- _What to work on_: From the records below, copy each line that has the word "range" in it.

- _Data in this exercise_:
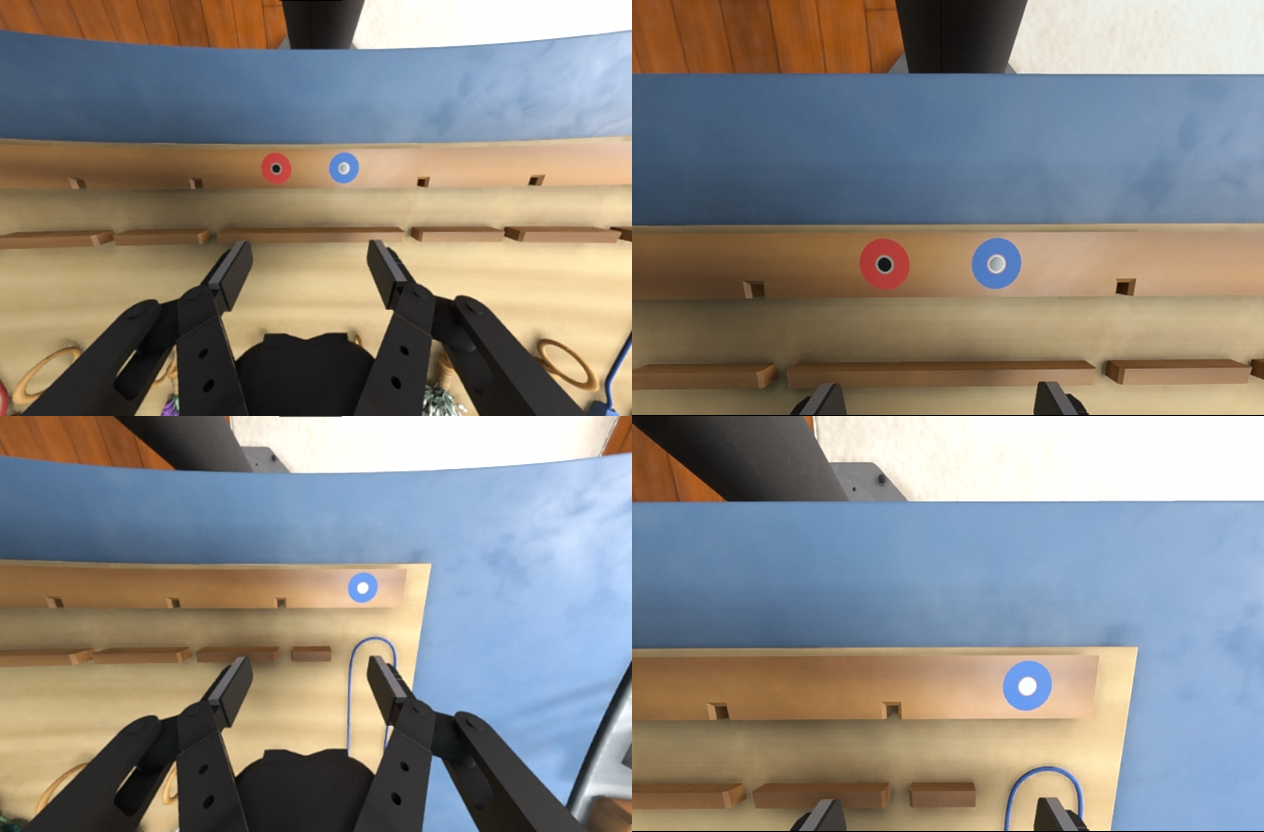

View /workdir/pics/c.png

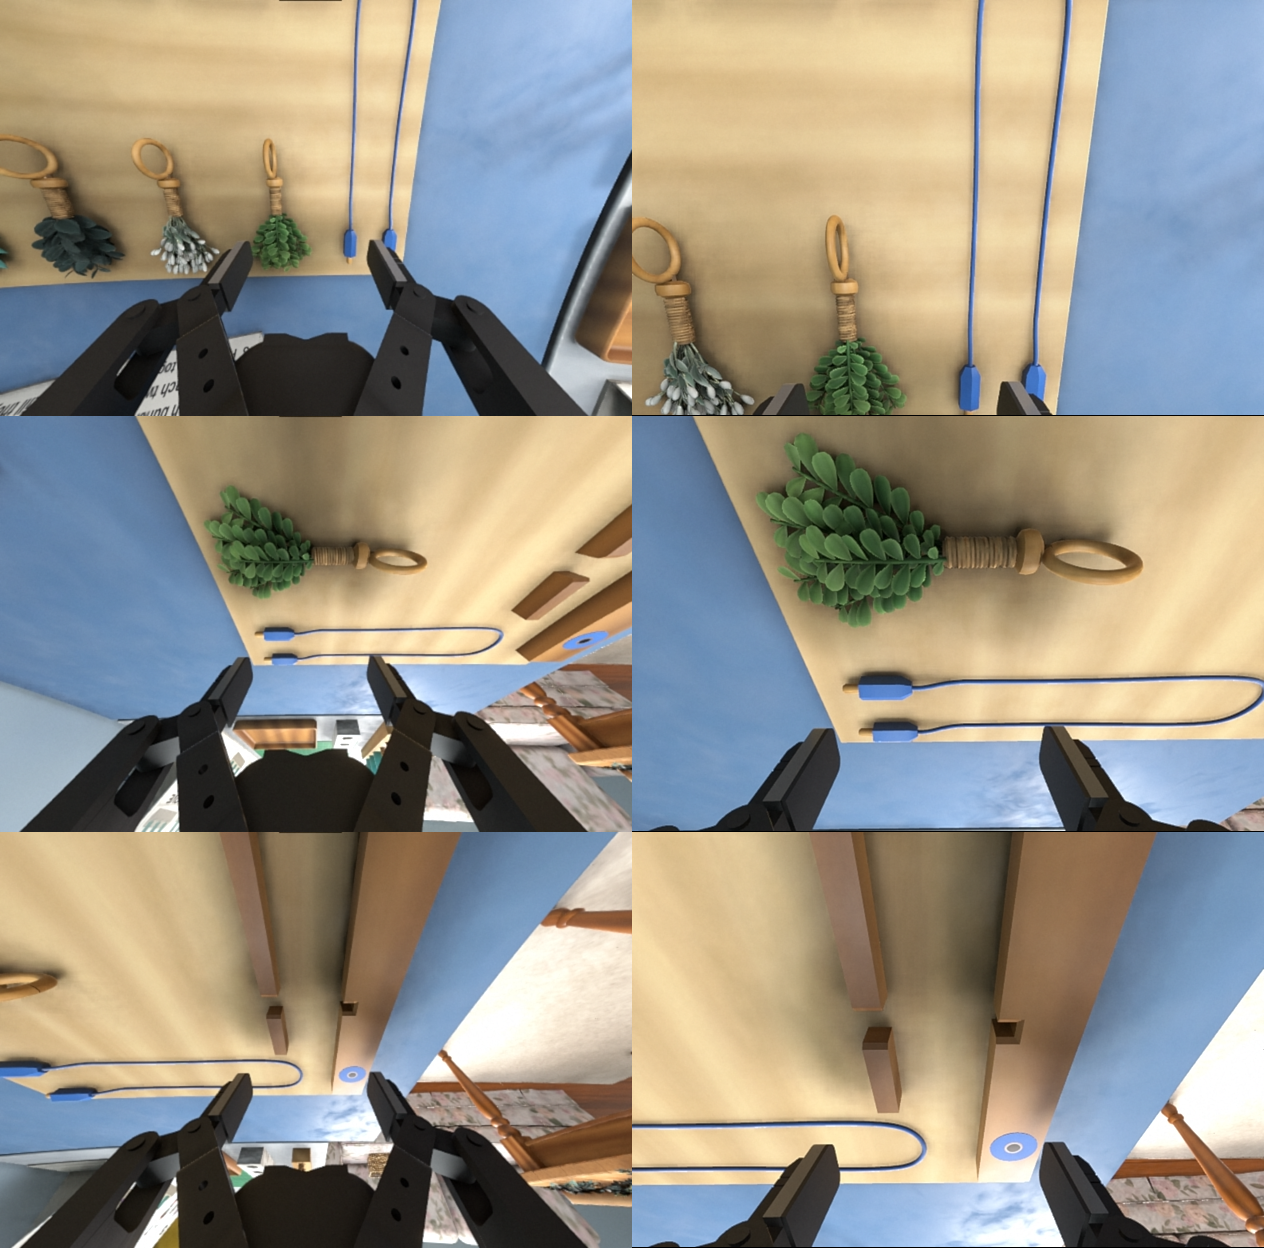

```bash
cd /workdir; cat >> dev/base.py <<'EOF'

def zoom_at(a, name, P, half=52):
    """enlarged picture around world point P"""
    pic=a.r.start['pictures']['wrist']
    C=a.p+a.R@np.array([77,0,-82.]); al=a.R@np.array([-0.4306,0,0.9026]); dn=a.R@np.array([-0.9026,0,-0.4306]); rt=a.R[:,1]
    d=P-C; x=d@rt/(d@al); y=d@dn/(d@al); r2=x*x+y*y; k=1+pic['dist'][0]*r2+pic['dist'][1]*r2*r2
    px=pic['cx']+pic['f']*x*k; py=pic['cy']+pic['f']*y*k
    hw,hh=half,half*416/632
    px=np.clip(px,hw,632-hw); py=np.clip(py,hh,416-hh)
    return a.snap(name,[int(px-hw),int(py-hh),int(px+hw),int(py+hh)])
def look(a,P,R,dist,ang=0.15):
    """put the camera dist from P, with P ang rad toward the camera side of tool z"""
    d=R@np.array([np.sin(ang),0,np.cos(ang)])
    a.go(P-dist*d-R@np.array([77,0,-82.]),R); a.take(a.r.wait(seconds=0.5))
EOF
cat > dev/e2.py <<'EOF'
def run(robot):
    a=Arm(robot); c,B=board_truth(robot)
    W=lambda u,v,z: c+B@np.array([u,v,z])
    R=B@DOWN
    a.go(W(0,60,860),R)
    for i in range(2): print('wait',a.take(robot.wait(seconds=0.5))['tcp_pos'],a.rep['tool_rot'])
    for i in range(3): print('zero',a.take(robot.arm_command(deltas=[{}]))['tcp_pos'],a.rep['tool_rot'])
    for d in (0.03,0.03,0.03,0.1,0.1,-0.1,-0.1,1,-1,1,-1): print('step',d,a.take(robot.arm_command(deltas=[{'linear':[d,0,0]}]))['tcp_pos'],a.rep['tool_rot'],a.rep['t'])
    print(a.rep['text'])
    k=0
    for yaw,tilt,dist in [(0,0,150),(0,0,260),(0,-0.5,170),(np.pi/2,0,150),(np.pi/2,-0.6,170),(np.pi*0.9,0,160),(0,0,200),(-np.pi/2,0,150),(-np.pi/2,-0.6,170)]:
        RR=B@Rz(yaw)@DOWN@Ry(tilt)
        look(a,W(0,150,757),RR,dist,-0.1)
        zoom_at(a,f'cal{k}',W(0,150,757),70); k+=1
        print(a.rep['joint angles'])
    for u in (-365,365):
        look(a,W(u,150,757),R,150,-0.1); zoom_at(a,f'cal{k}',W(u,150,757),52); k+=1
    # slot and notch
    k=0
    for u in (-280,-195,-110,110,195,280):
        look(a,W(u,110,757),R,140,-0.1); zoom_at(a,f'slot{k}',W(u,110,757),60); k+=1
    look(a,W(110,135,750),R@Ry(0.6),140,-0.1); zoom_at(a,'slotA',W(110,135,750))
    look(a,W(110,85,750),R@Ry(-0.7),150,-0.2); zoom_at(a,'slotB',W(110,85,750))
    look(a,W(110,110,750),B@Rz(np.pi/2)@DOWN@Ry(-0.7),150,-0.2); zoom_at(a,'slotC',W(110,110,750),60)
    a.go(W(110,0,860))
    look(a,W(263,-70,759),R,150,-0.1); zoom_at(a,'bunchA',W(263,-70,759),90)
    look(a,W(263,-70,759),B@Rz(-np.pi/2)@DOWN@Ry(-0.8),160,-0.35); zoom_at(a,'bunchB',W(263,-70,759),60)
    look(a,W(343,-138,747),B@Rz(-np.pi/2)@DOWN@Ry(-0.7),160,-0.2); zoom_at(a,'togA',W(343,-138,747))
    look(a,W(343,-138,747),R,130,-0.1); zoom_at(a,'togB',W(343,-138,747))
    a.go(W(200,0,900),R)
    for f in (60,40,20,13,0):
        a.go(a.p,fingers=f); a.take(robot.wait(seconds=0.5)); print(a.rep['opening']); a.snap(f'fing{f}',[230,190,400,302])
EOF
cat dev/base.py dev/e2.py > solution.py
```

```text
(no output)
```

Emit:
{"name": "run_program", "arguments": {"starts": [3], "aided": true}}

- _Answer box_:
    for i in range(2): print('wait',a.take(robot.wait(seconds=0.5))['tcp_pos'],a.rep['tool_rot'])
    for i in range(3): print('zero',a.take(robot.arm_command(deltas=[{}]))['tcp_pos'],a.rep['tool_rot'])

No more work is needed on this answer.